21st Century Skills Sans 20th Century Inequality
It doesn’t take an economist to know that our economy is in trouble. Most people are afraid to talk about the economy, yet every community has been touched by the effects of the financial downturn of 2008. I just spent a week at a summer institute I helped organize in the field of “new economics”. 26 doctoral students and 11 faculty members convened to discuss pertinent 21st century problems like climate change, unemployment, wealth inequality, and over-consumption. We discussed solutions that would lead to a more just, sustainable, and equitable society and what roles we’d play in building that society. Sounds great, right? It was – but do you know what was missing? The perspectives of educators like you.
How do you solve 21st century problems? The simple answer would be “with 21st century skills!” I’m sure many of you are aware of the merits of project based learning (PBL) as a method for teaching 21st century skills, so I won’t go into it too in depth here. To get our economy (and ecology) moving in the right direction we need young people comfortable with 21st century skills like collaboration, communication, and critical thinking, not to mention technological proficiency. While I’m completely behind the promise of PBL, as a sociologist of education, I’d like to issue a warning to educators that I hope could be met with the level of innovation that you folks are used to employing in your classrooms:
Project Based Learning will reproduce existing inequalities if we don’t intervene early.
Cultural Capital in the classroom
If you haven’t read Annette Lareau’s book Unequal Childhoods it would make a great summer read. Lareau is a sociologist at Penn who uses Pierre Bourdieu’s theory of cultural capital to understand why class values (taught at home) can play such an important role in who gets a head in a classroom, and of course later in life in the workforce. I won’t preach to the choir here, you already know this. You know social class matters. So how do you intervene? Lareau tells us that students from middle class backgrounds experience a sense of entitlement whereas students from working class backgrounds experience a sense of constraint. It’s all in what Bourdieu calls your “habitus”, which is basically a fancy made-up word for your way of being in the world.

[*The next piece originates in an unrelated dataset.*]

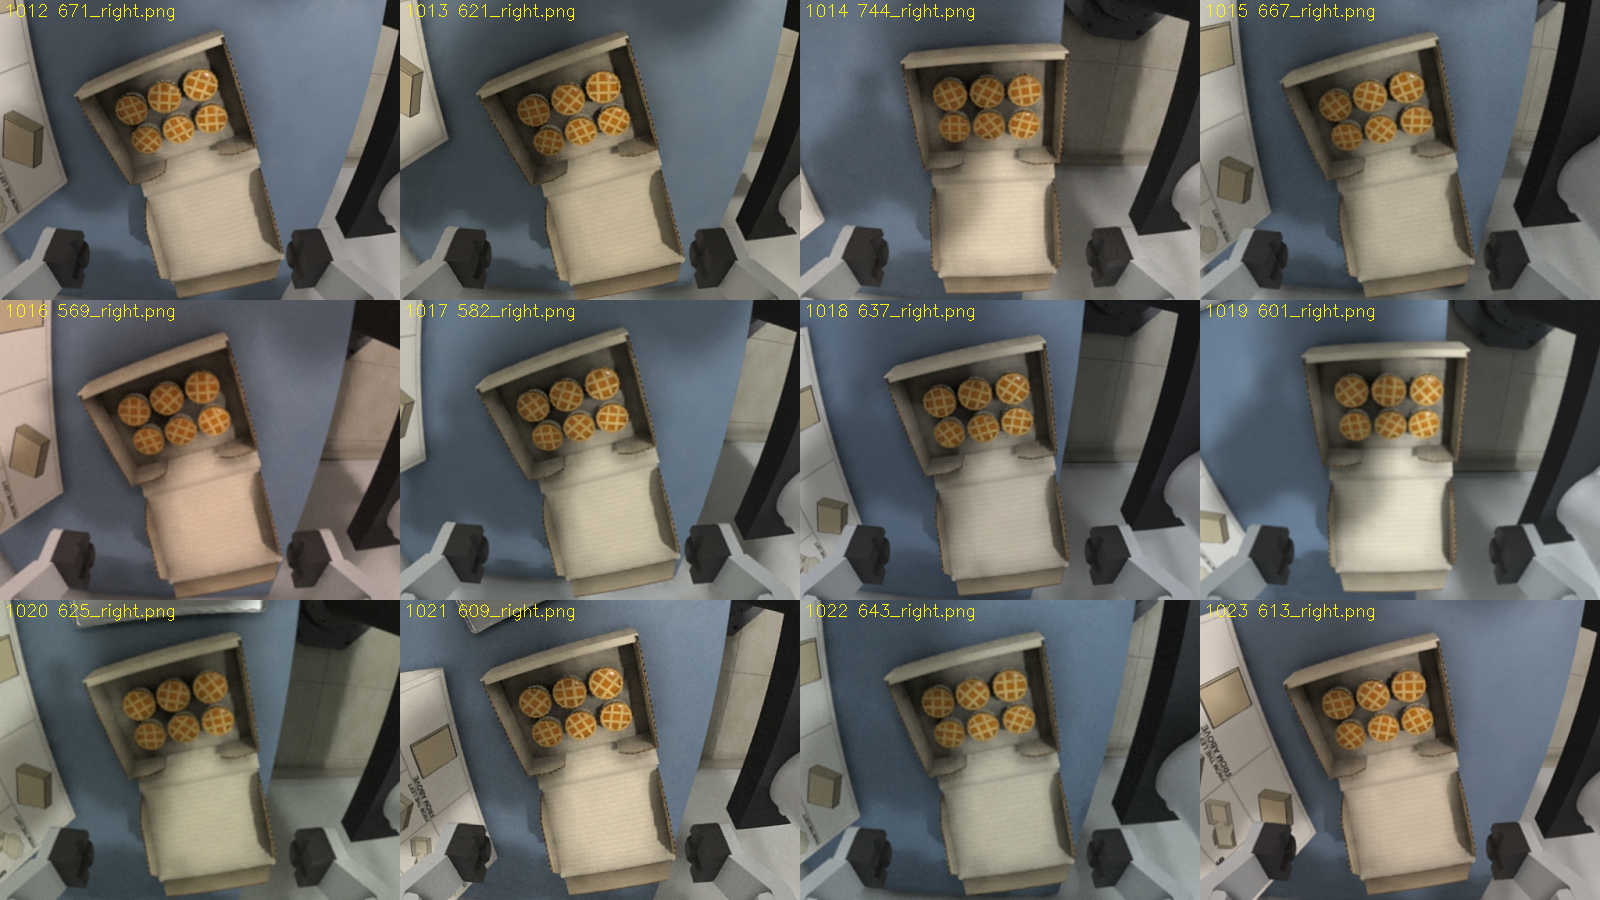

I hear educators promise that 21st century learning environments (like PBL) will allow for the individual dispositions of learners to thrive. I’d like to believe them, but I can tell you from my research on adults in open education that disposition is nowhere near as important in determining what a person will learn (and what they will do with what they learn) as social class. A simple example I give when teaching this to college students is with the concept of extensions in college. Typically, the middle class kid knows that a conversation with a professor about a late paper can earn them an extension on the paper and they won’t be penalized. Instead, the working class kid believes in authority and believes that asking for a rule to be changed is absurd. I’ve seen this simple difference in how a student understands authority play a significant role in a student’s end of semester grade.
How are you intervening?
Take that example and apply it to project based learning in your classrooms. How are you ensuring that your classroom and your projects are allowing your students to learn the material and be innovative, regardless of their class background? In what ways do you need to intervene when a student might automatically give authority to someone in the group, or shy away from conflict, or collaboration, or fear the kind of critical thinking that they’ve resisted in their life because critical thinking leads to questioning, which could lead to trouble. In what ways are you ensuring that we aren’t teaching 21st century skills into a 20th century model of inequality? I’d challenge you to not only privately ponder this question, but to also actively engage in conversations with your colleagues and find out what your school is doing to address this very important question. And if you’d like to extend the conversation beyond the four walls of your home or school, please email me at LBCarfagna@gmail.com and we can begin working together to create the solutions that will eradicate 21st century problems, without reproducing existing inequality.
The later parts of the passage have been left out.